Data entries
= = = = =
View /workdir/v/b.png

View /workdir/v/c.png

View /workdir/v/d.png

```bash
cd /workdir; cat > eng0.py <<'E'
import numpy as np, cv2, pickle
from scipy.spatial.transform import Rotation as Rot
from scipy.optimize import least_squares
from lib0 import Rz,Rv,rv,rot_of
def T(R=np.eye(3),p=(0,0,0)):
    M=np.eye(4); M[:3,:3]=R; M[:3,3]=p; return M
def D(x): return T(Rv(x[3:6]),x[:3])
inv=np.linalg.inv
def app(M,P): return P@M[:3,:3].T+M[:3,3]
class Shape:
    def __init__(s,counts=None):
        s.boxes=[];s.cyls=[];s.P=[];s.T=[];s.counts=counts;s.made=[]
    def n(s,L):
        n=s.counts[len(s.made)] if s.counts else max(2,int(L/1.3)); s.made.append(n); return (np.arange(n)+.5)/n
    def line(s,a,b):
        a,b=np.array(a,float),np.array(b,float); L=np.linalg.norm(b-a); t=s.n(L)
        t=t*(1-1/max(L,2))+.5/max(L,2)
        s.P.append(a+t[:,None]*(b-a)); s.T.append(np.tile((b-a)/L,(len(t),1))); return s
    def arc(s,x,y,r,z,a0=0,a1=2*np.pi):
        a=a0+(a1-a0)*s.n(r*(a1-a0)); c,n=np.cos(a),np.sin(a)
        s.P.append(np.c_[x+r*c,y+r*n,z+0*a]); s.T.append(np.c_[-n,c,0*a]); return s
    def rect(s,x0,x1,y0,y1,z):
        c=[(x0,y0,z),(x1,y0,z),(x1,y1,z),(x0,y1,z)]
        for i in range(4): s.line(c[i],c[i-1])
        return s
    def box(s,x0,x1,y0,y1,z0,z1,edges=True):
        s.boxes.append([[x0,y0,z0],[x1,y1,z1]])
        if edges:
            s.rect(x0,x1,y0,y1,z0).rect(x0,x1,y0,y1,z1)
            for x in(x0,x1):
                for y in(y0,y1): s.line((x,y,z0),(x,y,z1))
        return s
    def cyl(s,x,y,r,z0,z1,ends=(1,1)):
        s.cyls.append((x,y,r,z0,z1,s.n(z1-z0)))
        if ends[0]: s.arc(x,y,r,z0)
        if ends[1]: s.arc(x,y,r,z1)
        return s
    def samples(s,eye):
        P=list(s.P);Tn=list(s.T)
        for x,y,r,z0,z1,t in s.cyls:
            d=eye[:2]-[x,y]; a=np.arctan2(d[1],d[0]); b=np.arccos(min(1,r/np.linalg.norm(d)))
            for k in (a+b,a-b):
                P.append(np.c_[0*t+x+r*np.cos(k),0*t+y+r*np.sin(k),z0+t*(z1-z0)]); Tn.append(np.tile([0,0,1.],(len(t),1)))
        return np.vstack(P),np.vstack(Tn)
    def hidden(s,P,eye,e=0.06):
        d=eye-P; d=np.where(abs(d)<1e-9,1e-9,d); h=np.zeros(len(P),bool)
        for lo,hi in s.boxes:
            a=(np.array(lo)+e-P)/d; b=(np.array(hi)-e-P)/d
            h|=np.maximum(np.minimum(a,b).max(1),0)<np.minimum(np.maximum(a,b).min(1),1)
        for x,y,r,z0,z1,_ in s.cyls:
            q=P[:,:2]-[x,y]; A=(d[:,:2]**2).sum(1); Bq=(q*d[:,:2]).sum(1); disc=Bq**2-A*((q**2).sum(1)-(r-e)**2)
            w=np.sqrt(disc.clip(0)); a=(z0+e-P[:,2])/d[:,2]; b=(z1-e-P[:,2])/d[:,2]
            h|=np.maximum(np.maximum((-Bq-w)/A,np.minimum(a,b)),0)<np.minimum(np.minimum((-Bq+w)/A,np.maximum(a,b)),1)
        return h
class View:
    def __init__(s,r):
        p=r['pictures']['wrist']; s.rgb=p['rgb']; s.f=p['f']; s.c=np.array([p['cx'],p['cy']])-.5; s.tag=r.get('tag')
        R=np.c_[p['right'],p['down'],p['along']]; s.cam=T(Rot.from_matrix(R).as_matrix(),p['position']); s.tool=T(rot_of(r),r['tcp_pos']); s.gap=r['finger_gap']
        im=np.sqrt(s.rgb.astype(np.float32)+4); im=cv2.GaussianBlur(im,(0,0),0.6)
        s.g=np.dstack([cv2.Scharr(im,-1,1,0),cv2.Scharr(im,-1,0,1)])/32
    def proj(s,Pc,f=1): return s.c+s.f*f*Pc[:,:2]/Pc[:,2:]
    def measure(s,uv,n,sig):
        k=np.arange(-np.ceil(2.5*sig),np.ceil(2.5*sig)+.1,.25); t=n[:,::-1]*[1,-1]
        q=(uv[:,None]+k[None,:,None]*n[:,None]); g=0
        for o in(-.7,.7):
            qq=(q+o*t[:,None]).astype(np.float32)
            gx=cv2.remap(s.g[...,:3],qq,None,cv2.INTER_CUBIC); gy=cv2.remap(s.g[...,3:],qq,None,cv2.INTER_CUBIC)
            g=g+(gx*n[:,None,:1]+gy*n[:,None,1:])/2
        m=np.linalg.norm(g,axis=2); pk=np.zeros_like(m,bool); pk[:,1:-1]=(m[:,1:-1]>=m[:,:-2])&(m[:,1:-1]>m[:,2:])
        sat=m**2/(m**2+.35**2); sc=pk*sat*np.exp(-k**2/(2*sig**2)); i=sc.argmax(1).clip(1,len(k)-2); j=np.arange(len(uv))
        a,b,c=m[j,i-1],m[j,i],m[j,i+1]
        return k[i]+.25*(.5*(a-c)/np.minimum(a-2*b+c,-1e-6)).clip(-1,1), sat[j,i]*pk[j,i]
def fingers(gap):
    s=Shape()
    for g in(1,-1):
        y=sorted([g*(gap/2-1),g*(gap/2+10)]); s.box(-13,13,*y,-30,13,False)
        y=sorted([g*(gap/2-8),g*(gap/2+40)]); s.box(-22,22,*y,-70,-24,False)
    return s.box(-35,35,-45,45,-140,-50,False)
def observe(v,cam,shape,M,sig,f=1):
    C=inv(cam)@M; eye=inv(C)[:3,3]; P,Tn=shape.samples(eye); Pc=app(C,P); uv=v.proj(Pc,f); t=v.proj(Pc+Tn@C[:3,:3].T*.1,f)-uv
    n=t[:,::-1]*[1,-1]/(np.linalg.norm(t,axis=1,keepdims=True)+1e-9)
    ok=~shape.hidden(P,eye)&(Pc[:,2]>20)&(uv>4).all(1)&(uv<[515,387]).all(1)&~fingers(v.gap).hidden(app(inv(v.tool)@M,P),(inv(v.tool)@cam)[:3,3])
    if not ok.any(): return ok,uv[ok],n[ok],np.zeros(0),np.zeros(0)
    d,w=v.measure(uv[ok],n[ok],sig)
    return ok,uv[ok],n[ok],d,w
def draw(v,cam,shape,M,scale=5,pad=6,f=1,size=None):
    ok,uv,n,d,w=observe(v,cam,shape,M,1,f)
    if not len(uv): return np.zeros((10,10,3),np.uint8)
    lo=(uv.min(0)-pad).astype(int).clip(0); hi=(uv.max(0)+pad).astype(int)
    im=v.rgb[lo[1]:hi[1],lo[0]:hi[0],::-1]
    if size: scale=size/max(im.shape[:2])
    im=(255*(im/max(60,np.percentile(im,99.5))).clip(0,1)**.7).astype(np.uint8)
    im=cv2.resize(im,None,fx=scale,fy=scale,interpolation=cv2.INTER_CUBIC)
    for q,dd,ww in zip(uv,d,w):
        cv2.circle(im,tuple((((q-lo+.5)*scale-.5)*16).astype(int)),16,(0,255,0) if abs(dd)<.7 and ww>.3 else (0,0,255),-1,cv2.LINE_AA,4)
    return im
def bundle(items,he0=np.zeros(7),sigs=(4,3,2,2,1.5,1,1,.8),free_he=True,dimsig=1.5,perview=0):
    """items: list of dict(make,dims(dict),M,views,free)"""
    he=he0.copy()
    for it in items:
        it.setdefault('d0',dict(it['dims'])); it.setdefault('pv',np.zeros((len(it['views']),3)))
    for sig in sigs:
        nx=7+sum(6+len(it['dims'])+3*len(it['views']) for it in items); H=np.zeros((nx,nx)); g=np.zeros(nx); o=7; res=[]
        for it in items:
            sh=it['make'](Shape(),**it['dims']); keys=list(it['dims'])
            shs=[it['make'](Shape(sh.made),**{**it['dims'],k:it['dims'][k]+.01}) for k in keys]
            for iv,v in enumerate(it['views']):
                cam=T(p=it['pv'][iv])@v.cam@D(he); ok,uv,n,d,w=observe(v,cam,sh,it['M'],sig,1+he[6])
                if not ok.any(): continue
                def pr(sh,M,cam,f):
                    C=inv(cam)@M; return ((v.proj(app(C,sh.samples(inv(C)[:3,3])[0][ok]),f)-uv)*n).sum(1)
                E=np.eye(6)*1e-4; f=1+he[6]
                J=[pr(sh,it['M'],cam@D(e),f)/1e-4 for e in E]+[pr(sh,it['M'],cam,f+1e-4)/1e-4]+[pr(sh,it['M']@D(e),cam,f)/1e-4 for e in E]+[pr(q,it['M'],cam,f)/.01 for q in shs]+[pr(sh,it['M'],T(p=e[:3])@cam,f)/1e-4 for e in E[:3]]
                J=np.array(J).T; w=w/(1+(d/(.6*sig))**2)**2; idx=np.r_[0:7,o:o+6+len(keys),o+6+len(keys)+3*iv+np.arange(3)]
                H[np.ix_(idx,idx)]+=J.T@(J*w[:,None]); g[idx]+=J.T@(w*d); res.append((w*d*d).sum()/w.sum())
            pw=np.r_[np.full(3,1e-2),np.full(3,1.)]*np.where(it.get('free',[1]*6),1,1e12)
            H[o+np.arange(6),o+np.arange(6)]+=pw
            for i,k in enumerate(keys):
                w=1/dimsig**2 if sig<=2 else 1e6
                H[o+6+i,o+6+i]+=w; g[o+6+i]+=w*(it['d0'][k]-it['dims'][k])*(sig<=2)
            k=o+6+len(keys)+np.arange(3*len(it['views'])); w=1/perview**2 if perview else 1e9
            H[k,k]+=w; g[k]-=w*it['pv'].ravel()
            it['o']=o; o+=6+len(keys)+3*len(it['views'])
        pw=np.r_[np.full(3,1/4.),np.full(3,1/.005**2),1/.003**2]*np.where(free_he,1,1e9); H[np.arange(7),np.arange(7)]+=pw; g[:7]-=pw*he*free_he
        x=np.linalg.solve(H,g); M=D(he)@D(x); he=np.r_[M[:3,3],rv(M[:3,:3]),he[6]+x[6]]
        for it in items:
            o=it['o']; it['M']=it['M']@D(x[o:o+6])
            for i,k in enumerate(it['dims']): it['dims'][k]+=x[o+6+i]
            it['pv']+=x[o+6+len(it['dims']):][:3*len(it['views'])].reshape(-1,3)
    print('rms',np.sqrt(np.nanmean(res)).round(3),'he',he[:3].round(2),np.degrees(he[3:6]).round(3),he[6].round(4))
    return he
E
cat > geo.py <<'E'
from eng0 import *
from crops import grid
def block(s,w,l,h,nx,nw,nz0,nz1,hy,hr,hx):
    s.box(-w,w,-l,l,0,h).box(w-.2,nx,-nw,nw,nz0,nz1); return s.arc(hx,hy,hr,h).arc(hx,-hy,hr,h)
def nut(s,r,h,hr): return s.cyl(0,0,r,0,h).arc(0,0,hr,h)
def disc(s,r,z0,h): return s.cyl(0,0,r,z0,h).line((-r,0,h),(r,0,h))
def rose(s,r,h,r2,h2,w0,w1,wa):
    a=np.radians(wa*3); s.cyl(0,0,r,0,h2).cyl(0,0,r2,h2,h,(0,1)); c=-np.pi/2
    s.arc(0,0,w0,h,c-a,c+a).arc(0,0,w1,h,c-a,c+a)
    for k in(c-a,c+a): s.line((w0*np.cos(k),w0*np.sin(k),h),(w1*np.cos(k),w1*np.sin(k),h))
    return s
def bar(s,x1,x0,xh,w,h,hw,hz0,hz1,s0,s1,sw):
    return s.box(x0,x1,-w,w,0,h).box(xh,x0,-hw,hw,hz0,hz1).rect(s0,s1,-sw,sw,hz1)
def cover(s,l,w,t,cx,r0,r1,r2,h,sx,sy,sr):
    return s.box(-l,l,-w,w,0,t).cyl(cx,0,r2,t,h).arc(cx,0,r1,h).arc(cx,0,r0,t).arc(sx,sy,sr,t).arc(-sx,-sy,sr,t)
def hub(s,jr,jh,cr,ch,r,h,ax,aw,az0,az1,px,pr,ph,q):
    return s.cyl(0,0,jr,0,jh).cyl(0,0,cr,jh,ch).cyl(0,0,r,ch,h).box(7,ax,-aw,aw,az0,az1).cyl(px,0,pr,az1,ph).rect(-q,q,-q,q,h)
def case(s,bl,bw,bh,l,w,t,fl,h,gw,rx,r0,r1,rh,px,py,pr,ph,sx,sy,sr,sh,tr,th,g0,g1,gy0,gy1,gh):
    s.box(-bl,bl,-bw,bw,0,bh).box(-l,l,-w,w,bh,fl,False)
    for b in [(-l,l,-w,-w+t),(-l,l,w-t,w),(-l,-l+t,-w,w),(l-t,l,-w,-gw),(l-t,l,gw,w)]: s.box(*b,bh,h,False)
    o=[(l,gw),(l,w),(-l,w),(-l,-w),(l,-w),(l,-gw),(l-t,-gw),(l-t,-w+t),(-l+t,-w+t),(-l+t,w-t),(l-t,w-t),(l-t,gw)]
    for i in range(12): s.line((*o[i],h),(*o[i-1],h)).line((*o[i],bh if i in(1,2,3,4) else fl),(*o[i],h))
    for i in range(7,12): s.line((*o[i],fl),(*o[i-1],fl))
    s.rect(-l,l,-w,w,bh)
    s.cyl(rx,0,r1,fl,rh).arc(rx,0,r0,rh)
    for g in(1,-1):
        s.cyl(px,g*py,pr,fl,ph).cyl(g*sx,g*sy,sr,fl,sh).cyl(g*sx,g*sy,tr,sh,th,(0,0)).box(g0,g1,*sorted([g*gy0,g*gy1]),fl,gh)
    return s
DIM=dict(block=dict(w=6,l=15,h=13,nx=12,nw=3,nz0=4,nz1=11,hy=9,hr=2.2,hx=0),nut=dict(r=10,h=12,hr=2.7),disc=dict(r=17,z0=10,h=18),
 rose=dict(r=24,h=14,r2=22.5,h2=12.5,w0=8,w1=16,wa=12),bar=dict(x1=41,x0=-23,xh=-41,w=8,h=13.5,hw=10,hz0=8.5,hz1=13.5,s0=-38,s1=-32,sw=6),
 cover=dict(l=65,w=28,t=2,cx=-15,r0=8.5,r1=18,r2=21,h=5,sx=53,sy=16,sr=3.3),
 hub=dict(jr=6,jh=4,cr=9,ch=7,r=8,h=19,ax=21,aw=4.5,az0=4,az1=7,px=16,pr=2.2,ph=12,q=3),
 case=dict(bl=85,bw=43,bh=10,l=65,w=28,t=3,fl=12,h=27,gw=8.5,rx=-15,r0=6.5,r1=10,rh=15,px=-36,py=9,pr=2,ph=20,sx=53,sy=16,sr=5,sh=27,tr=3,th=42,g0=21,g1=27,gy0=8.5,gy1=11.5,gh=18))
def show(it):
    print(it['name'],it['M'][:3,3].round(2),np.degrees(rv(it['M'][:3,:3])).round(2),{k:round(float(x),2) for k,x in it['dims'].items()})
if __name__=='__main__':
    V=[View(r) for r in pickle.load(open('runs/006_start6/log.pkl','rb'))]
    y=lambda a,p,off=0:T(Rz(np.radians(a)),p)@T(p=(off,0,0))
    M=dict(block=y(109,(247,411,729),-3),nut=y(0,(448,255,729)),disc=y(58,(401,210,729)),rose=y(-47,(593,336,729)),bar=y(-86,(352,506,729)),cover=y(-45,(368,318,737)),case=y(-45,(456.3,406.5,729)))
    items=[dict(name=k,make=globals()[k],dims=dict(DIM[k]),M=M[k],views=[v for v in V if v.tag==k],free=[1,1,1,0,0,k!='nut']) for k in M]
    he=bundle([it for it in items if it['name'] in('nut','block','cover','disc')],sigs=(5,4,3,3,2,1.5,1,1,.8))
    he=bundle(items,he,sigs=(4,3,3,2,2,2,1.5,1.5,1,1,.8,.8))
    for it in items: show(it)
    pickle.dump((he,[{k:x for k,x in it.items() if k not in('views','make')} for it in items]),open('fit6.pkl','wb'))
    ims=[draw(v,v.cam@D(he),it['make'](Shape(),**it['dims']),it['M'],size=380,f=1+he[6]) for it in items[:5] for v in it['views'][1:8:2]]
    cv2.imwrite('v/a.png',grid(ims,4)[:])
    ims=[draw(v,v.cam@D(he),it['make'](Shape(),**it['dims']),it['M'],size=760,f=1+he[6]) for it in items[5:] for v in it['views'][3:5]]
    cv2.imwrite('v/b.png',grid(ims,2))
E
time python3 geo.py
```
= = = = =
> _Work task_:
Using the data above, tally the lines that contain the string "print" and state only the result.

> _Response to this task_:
2